EXPECTED SCIENTIFIC RESULTS
The overall outcome of the project will be a (primer of a) methodology for the monitoring of urban habitat quality and urban air quality based on airborne hyperspectral and chlorophyll fluorescence measurements.
The scientific outcome of the project will be a thorough knowledge of the correlation between tree characteristics at the sub-leaf, leaf and canopy level with air and soil pollution. Moreover, there will be a deep knowledge of the correlation between the characteristics measured at the different tree levels, and especially on the relevance and potential of airborne hyperspectral and chlorophyll fluorescence data.
Scientific publications:
The project is organised as such that WP2 – WP6 will lead to at least one, but often several peer reviewed publications in international journals.

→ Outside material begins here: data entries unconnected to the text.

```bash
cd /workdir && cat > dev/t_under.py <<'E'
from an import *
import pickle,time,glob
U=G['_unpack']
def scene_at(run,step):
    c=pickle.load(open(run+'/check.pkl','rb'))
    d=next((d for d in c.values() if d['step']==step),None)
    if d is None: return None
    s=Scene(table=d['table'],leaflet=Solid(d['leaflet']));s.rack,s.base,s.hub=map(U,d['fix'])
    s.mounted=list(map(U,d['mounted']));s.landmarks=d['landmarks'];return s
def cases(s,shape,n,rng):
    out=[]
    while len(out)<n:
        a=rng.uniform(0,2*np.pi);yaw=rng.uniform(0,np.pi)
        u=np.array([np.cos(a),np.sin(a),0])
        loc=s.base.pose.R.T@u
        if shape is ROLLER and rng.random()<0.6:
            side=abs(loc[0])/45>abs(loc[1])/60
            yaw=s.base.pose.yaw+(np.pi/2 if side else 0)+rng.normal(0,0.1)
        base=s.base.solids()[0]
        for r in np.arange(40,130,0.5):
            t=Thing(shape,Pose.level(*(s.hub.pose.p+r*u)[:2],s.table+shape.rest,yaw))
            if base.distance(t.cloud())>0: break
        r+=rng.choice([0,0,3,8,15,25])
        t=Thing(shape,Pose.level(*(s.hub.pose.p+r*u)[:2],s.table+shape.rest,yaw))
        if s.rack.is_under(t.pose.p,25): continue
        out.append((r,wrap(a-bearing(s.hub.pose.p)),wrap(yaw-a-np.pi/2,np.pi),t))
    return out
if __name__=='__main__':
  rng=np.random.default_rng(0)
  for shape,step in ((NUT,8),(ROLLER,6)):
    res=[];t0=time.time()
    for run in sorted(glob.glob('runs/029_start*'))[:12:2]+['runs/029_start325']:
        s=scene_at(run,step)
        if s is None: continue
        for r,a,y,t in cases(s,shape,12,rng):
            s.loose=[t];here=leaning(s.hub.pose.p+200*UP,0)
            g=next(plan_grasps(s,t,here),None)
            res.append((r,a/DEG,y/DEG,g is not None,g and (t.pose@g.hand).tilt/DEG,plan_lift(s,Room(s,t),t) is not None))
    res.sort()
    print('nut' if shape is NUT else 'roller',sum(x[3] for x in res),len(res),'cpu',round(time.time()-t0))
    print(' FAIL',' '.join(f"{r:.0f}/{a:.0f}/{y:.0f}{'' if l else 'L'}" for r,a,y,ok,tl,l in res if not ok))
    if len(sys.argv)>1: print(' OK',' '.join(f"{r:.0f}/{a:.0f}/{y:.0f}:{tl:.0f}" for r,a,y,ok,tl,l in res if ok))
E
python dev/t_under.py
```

Other scientific dissemination:
The outcome of this project will also be spread in the scientific community by active participation (posters and oral presentations) in relevant (inter)national workshops and symposia.
EXPECTED PRODUCTS AND SERVICES
A generic passive biomonitoring protocol for performing an inventory in urban environment will be delivered, including a motivated list of the most suitable parameters, sampling locations, species and sampling time as also the maps related to these parameters for the cities of Antwerp and Valencia.
Dissemination among policy makers:
As already mentioned in WP7, results will be discussed with the relevant policy makers and administration of both cities and environmental monitoring agencies for: (i) a better interpretation of the results, and (ii) a feedback on the needs of the administration and policy makers to come to a generic methodology that eventually can be used by these policy makers and agencies.
Final workshop:
At the end of the project a workshop will be organised for policy makers and scientists on biomonitoring of the urban air quality.